Image Transfer Review: Some of the handheld camera work can be a little nauseous, and the colors sometimes bleed into one another; but the transfer to DVD is strong, with full saturation and a clean image quality.

Image Transfer Grade: B+
 

Audio Transfer

 LanguageRemote Access
Dolby Digital
5.1
Portugueseno


Audio Transfer Review: The ping of gunfire fills up the surround speakers; my only quarrel with the audio is that in a couple of scenes the source music is outrageously loud. Then again, can you ever have the volume up too high when the song is Kung Fu Fighting?

Audio Transfer Grade: A- 

Disc Extras

Static menu
Scene Access with 25 cues and remote access
Subtitles/Captions in English, French, Spanish with remote access
1 Original Trailer(s)
3 Other Trailer(s) featuring The Magdalene Sisters, Dirty Pretty Things, Miramax Home Entertainment highlights
1 Documentaries
Packaging: Amaray
1 Disc
1-Sided disc(s)
Layers: dual

Extras Review: The single noteworthy extra here is News From a Personal War (56m:37s), a documentary filmed in 1997 and 1998 about drug trafficking in the slums of Rio; it seems to have served as something of a sketchpad for the feature.

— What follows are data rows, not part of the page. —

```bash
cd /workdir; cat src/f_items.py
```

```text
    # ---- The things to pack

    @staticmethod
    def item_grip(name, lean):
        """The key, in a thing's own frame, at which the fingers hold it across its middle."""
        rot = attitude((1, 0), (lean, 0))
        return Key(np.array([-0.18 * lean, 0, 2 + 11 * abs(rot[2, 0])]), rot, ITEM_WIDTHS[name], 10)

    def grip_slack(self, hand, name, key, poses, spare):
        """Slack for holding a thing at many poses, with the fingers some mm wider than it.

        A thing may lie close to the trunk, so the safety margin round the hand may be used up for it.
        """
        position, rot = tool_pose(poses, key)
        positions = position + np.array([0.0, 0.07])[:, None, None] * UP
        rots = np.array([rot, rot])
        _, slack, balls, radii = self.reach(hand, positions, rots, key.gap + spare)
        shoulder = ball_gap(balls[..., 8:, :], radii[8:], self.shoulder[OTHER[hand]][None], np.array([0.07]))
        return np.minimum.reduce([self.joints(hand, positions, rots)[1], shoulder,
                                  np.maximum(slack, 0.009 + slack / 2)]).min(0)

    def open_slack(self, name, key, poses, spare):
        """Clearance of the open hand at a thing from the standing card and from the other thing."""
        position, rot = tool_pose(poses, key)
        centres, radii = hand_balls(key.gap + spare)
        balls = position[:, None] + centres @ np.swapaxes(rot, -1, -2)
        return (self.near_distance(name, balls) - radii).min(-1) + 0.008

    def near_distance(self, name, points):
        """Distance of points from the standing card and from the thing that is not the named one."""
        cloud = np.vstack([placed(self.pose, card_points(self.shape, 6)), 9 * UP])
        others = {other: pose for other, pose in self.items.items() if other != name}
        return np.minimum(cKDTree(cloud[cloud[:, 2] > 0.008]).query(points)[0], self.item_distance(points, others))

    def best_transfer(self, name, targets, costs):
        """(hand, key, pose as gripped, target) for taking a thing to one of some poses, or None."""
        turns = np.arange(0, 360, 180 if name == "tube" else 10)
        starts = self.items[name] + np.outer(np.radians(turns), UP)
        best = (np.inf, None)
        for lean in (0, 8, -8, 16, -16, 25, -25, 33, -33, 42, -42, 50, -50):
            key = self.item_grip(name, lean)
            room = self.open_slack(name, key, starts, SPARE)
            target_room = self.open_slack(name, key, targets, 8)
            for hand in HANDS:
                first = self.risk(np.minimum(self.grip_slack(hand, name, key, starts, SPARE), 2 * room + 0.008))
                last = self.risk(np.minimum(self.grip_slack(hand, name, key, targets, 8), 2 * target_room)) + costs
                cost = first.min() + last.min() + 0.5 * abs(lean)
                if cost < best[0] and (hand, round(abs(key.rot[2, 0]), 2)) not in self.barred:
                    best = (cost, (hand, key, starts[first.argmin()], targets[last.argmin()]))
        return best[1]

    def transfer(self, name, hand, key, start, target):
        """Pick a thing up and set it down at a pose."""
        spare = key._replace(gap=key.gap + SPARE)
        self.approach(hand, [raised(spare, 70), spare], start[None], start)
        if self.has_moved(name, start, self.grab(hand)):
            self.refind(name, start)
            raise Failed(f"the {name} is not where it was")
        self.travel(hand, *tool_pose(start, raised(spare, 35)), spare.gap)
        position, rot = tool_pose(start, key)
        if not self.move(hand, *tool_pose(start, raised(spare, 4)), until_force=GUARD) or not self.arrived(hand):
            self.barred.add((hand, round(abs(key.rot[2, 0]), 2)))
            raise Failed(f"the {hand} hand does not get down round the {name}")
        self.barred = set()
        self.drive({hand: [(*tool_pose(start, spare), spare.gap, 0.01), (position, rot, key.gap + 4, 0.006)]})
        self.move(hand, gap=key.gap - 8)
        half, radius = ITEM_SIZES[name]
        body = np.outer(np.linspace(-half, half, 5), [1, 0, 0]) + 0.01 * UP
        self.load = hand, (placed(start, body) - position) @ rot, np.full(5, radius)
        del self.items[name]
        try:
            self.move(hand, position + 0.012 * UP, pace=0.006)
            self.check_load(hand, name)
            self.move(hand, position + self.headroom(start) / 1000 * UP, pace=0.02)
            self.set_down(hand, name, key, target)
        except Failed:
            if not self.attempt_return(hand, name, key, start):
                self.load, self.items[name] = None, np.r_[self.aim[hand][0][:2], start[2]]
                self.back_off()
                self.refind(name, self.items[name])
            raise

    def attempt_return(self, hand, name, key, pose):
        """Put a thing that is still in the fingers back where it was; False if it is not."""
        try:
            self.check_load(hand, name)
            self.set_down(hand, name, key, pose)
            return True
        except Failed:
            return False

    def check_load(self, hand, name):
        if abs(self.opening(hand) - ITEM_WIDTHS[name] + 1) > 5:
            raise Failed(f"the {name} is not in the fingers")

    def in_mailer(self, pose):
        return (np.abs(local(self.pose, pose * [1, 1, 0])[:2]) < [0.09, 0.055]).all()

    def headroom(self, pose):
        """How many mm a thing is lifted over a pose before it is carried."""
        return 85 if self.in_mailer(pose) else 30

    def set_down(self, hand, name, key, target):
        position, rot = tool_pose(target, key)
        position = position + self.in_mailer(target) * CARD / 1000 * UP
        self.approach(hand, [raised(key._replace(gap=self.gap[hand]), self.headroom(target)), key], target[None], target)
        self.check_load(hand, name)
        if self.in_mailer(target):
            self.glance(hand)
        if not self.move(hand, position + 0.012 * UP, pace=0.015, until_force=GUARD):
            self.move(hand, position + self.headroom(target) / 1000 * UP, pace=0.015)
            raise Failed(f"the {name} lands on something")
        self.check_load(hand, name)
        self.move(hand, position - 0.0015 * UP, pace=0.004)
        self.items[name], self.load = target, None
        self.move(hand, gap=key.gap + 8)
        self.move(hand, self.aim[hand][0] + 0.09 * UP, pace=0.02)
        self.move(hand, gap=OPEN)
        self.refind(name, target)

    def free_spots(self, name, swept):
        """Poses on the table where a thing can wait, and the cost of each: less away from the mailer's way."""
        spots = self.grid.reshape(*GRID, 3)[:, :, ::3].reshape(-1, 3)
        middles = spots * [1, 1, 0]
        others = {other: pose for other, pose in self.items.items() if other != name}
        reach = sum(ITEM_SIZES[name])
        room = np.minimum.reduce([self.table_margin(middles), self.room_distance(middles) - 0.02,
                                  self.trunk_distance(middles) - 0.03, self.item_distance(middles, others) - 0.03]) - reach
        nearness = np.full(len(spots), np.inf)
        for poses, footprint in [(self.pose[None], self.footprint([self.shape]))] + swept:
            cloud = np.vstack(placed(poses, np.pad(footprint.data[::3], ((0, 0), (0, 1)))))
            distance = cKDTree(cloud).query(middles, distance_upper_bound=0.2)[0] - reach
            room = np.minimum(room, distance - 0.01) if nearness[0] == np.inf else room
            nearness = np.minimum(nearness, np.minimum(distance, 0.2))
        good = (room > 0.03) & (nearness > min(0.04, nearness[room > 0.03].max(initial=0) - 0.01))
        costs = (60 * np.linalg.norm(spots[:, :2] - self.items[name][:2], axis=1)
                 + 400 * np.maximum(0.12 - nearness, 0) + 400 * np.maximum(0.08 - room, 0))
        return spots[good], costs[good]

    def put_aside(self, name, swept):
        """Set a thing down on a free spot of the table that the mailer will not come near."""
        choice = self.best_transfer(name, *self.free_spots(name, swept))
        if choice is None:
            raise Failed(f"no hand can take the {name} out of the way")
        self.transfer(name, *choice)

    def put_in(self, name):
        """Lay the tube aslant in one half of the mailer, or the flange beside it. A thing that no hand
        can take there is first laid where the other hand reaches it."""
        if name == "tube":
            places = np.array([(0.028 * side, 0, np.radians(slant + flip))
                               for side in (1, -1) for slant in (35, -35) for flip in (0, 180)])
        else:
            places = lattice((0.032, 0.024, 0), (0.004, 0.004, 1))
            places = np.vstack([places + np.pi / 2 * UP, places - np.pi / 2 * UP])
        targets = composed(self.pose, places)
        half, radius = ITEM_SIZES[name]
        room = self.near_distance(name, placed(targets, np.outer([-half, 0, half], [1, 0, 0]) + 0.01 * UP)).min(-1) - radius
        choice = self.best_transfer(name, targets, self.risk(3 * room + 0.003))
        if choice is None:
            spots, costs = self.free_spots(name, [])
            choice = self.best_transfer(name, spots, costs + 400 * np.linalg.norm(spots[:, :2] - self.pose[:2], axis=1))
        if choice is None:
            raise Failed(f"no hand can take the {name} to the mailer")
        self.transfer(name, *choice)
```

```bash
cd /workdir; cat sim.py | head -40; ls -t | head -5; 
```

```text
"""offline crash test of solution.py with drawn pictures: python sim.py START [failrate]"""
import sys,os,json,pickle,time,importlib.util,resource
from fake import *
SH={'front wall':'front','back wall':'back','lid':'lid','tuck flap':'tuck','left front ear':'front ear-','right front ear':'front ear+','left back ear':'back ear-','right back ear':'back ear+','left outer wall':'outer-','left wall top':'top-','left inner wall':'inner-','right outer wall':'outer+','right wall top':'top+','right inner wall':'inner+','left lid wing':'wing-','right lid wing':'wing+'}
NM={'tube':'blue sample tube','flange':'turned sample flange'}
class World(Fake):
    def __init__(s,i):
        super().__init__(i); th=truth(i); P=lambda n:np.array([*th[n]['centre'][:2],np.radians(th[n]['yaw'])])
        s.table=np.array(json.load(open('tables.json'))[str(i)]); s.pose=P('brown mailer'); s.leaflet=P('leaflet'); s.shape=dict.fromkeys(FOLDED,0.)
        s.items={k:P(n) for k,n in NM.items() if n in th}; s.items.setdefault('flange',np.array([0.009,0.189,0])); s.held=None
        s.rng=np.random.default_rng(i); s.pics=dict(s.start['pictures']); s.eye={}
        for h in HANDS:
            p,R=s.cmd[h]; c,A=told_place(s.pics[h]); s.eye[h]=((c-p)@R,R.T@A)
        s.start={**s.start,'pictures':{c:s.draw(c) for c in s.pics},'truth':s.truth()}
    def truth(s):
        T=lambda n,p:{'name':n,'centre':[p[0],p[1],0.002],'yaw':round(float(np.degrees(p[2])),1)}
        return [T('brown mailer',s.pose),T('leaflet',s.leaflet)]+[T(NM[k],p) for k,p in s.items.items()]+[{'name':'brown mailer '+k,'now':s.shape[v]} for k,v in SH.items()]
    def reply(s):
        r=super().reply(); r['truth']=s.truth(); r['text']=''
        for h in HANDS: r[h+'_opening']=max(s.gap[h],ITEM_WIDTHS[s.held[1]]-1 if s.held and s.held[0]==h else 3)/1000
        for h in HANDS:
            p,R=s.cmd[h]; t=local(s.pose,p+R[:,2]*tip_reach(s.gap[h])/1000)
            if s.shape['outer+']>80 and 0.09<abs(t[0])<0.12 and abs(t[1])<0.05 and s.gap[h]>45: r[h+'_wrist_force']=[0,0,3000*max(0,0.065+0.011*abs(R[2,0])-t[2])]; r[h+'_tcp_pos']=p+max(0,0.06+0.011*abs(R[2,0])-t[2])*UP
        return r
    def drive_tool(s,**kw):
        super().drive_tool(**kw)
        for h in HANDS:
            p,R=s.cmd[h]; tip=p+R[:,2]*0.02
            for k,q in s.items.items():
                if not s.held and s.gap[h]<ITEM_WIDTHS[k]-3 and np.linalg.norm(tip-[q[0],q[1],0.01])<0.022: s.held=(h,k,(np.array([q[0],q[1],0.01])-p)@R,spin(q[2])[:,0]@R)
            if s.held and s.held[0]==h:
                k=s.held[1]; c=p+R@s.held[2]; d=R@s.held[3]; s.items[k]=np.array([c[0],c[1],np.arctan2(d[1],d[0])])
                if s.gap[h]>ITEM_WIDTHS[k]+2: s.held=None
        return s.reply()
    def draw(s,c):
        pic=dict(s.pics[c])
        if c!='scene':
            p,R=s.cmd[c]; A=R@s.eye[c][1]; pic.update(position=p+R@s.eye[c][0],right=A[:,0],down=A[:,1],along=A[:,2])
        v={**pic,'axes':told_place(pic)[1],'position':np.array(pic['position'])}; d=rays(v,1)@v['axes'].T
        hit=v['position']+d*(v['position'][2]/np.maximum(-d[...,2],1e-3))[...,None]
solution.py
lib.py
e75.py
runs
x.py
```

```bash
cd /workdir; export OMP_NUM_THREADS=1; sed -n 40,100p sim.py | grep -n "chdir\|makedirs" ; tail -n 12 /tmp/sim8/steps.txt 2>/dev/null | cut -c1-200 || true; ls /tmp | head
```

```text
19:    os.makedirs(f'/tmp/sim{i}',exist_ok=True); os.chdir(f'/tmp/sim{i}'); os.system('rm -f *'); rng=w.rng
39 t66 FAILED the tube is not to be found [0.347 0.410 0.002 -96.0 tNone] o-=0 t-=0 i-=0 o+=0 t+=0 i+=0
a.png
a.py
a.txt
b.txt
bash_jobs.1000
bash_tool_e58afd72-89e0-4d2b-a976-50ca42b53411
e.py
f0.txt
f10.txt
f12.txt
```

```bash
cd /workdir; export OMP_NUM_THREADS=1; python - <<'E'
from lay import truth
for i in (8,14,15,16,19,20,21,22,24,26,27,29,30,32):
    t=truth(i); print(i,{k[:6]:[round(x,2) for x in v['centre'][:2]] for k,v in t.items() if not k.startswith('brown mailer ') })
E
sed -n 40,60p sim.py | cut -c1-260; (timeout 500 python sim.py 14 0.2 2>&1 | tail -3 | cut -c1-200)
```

The rampant, out-of-control Brazilian drug war is terrifying, and the focus is a little wider here, featuring not only dealers, but terrorized residents and well-intentioned but largely impotent honest police officers.

Extras Grade: B
 

Final Comments

A passionate film with style to burn and a pungent point of view, City of God is frequently harrowing, and almost always memorable.